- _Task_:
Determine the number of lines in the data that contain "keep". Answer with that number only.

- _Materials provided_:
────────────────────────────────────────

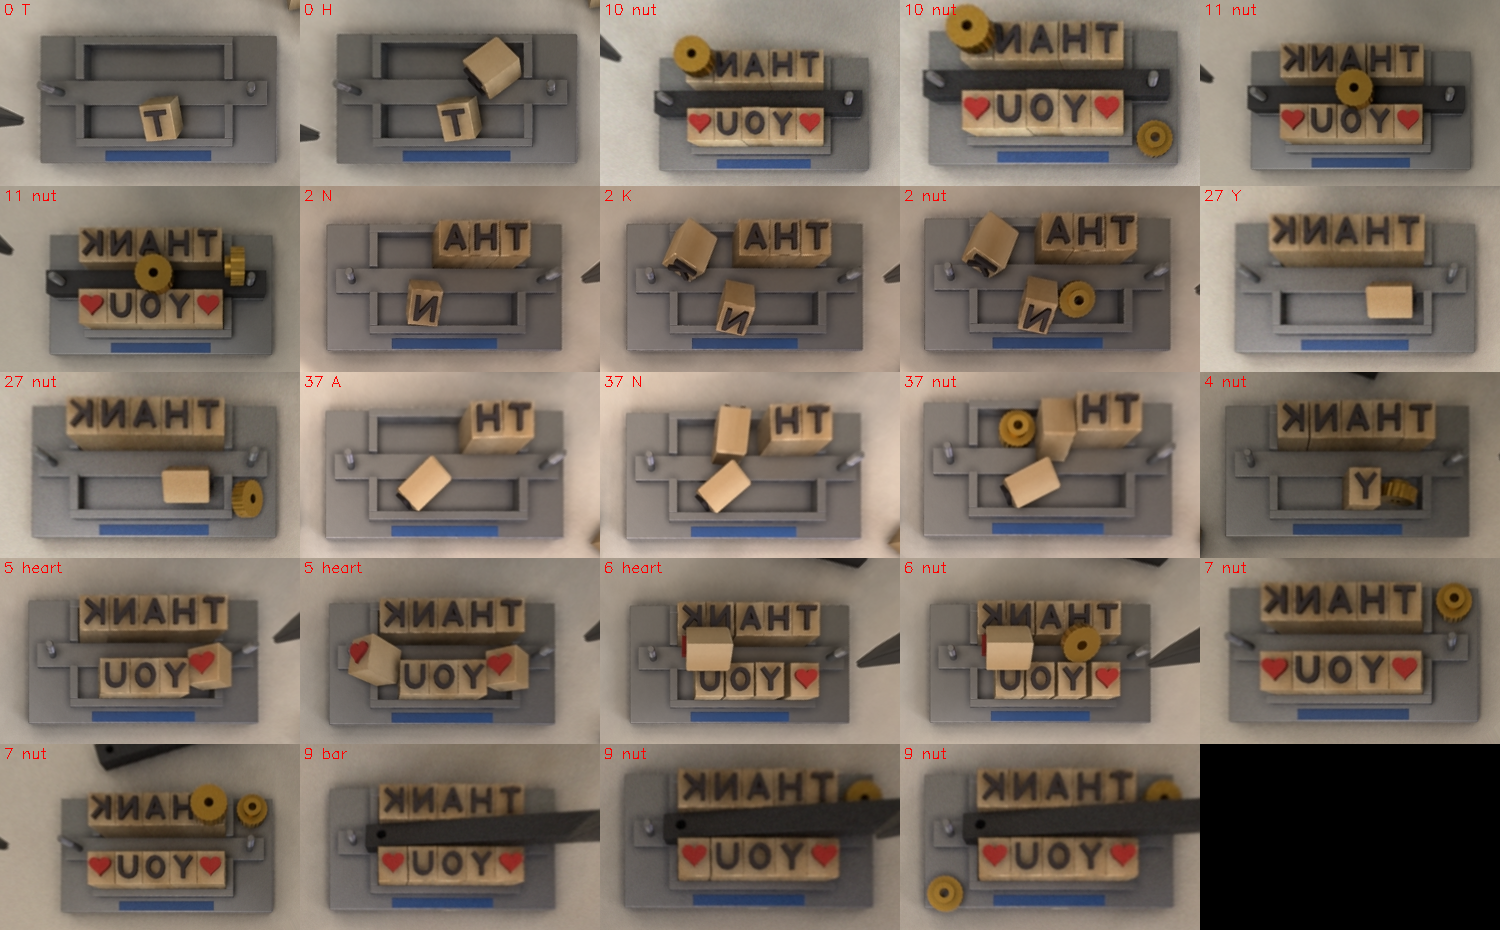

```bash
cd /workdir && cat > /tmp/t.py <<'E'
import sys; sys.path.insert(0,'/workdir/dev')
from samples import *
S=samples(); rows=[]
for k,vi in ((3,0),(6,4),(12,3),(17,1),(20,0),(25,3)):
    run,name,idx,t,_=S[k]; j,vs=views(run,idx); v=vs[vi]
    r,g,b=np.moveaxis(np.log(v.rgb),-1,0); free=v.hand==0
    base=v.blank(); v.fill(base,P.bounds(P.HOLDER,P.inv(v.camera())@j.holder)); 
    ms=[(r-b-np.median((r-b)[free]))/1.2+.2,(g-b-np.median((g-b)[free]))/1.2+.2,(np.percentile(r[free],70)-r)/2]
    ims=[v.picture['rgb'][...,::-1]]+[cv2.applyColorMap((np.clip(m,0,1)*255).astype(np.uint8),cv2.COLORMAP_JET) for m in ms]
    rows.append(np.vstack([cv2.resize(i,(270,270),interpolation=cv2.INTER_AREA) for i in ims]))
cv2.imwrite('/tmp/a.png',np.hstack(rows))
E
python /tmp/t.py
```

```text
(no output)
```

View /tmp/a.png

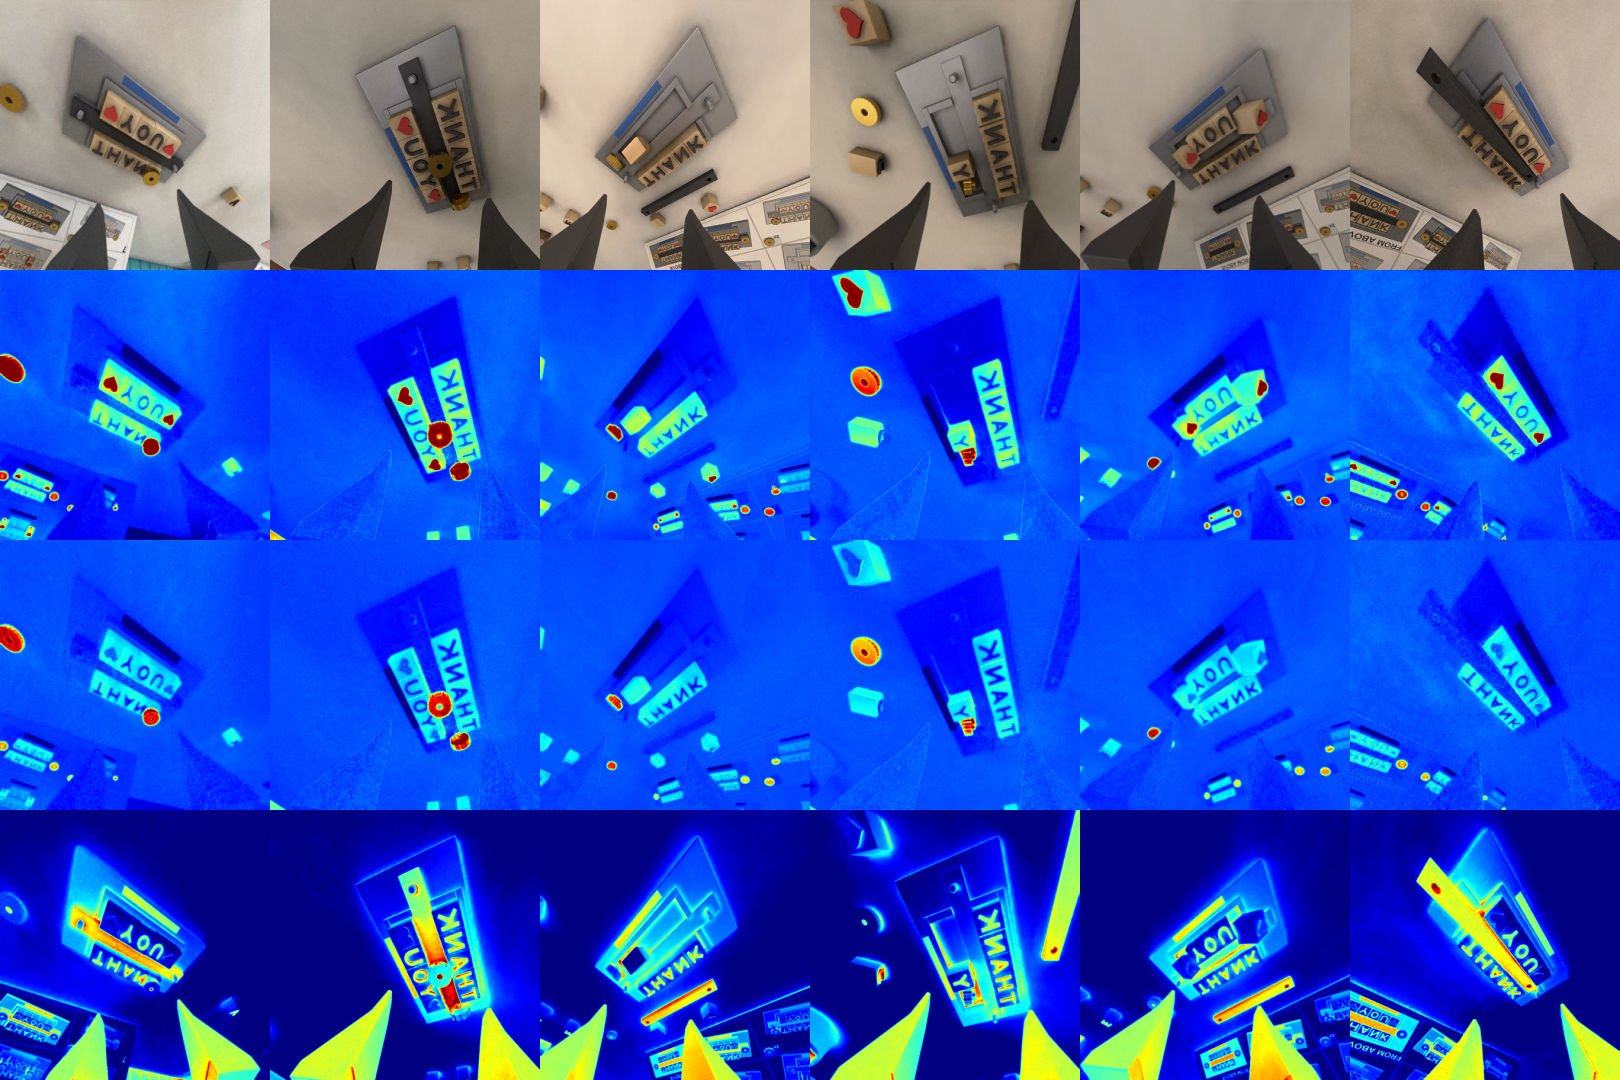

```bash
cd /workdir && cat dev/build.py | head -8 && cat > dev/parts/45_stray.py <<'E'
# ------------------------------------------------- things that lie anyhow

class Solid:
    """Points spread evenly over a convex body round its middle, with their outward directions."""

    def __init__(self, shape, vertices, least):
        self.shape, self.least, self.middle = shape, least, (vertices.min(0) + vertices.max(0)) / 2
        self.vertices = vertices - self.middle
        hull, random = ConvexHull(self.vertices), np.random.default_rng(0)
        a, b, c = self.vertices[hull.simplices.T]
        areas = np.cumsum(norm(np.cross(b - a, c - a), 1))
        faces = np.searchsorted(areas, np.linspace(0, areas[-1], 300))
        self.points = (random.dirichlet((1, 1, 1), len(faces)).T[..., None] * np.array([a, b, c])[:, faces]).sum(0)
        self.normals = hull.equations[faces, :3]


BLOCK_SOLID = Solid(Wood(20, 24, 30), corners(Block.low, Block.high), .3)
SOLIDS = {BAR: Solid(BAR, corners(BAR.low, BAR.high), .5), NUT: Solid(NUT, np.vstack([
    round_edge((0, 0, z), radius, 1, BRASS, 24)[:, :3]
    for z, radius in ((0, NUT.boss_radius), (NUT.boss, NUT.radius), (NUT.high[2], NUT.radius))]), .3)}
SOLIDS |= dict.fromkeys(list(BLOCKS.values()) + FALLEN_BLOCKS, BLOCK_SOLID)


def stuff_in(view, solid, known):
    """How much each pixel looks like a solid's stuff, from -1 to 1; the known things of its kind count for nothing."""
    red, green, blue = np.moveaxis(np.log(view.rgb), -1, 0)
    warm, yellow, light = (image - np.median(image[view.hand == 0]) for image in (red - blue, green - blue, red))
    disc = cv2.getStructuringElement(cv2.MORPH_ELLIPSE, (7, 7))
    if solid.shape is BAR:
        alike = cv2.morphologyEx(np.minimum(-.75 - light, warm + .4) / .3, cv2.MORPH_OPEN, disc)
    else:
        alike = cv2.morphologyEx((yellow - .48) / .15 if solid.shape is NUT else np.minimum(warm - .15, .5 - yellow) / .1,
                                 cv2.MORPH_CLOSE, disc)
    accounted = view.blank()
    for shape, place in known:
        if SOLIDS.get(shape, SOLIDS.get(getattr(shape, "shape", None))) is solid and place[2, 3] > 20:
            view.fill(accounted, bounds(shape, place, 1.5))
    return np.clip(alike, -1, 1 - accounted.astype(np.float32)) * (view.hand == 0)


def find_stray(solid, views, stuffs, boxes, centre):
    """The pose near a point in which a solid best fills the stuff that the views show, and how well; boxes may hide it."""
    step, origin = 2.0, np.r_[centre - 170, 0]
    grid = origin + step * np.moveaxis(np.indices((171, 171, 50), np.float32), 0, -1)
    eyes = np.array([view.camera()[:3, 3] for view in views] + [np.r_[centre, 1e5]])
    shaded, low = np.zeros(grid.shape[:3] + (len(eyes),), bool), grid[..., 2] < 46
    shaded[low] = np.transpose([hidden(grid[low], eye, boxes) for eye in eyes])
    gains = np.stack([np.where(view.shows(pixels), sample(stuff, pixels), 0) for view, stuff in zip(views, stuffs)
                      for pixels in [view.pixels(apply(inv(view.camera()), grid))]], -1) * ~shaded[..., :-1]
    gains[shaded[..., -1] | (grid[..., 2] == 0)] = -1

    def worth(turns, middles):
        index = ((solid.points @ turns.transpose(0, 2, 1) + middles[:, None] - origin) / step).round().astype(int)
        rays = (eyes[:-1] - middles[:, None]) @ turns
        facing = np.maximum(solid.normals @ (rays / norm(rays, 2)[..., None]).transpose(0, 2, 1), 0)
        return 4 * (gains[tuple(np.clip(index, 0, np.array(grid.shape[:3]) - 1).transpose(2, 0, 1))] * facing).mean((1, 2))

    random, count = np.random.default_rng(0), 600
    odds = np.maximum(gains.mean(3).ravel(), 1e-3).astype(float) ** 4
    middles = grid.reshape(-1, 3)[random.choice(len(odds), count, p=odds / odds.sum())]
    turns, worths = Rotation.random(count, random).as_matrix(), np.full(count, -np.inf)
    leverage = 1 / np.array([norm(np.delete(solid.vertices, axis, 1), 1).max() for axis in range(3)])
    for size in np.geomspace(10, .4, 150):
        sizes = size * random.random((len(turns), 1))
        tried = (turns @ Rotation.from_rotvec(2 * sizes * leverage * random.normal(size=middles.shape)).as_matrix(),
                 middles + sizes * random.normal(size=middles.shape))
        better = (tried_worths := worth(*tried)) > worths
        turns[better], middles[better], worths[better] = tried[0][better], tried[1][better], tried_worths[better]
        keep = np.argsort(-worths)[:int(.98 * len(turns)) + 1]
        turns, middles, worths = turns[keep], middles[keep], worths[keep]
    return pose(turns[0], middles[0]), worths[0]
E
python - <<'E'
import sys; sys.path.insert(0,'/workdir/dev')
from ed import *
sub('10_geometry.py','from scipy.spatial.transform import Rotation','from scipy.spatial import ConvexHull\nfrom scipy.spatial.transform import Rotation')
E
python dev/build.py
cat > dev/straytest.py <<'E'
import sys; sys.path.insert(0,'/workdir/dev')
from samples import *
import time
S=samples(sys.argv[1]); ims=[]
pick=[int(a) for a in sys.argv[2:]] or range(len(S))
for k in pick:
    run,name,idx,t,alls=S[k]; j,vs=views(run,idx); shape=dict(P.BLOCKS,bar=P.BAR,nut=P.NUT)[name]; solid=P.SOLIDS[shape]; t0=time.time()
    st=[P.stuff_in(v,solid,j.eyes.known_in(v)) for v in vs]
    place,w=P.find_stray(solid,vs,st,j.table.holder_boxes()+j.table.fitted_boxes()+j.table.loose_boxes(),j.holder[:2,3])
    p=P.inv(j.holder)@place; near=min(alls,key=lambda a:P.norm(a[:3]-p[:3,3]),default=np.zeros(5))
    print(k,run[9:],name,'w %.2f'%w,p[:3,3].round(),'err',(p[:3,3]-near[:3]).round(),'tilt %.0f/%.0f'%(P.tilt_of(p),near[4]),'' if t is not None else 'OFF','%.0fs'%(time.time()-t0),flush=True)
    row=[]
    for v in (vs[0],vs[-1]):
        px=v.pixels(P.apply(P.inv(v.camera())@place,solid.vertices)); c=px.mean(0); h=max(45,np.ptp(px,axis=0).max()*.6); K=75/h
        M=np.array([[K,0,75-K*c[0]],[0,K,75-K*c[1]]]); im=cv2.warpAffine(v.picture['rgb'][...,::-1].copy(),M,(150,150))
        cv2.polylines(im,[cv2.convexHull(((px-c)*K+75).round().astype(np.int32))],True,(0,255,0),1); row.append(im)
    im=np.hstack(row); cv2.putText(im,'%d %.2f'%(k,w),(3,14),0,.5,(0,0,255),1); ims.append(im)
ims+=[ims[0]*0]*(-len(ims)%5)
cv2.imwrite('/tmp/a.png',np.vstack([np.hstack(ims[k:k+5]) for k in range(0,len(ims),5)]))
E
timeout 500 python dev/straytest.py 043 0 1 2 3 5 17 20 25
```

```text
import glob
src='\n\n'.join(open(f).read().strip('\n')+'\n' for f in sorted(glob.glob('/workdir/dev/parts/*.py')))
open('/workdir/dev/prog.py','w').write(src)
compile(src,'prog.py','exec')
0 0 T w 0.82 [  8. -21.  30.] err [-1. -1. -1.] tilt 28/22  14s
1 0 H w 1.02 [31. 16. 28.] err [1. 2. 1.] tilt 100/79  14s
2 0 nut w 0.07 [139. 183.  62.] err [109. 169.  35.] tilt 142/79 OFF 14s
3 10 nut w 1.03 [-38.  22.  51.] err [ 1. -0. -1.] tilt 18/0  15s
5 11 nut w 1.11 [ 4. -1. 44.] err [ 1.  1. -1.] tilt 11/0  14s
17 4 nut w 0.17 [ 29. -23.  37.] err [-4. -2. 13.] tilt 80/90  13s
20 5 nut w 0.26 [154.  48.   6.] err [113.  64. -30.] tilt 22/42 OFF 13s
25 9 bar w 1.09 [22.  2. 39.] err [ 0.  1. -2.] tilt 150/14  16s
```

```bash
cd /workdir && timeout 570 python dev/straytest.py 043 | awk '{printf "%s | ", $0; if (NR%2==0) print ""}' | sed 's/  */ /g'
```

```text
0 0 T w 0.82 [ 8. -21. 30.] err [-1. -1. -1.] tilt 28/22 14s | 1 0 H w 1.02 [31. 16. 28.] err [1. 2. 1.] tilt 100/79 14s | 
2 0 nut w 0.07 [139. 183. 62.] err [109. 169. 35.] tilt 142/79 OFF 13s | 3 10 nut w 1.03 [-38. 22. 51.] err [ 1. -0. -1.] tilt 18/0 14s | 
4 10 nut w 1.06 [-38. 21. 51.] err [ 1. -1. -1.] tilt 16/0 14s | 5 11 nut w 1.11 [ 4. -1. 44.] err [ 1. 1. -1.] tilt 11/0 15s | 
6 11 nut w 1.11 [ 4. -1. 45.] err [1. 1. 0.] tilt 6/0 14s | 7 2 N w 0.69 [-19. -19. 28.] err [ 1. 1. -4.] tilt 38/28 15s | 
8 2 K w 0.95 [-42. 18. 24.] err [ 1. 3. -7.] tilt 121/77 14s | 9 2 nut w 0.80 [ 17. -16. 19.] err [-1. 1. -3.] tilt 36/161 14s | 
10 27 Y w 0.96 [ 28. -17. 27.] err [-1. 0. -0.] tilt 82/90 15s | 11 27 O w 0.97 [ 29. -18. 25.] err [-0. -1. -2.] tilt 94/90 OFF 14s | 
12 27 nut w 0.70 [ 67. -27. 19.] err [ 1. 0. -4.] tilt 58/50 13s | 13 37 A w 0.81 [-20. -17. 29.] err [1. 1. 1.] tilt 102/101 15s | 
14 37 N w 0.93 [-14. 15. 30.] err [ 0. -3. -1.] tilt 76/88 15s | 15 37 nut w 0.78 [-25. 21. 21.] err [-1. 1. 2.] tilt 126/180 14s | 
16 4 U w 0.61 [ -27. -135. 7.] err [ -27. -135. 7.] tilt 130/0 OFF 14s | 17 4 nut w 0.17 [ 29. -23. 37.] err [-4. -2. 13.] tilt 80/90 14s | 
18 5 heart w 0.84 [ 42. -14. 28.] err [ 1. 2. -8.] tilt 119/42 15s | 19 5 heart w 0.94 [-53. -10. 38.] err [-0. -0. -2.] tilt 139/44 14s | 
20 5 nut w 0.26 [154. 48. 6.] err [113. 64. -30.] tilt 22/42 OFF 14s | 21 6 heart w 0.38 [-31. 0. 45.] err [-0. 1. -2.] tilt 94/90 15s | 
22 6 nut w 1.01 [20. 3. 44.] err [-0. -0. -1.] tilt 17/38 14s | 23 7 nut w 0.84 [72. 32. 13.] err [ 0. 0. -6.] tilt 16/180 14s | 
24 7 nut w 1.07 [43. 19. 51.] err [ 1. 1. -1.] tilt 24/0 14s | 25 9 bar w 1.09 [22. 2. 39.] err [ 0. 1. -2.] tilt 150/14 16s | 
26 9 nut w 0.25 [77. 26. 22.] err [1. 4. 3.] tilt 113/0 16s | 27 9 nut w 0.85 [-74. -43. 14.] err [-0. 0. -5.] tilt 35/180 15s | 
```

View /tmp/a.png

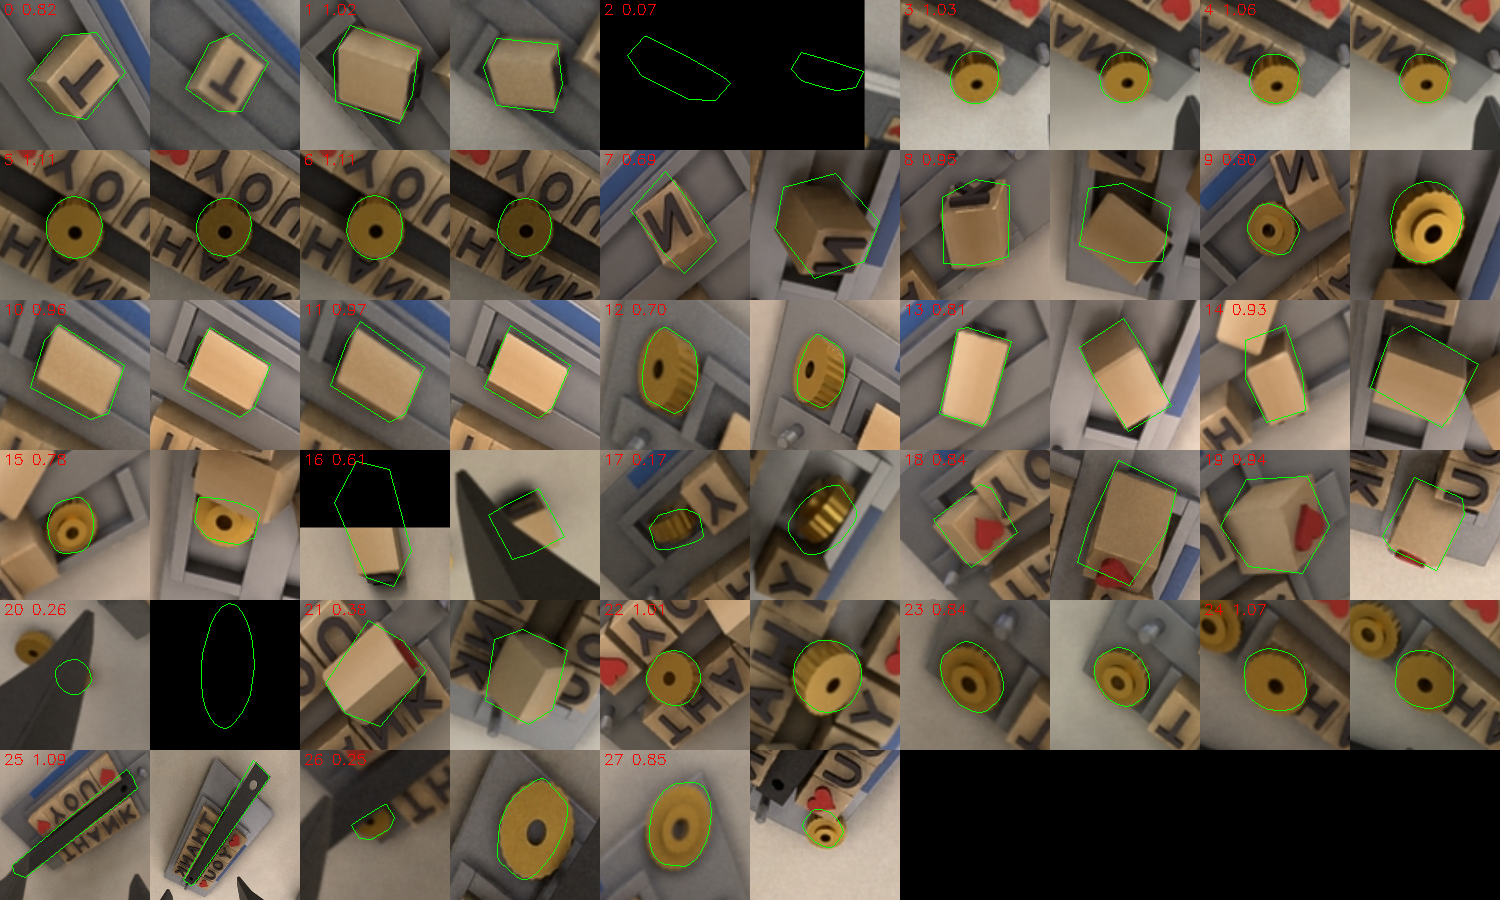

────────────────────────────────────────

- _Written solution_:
2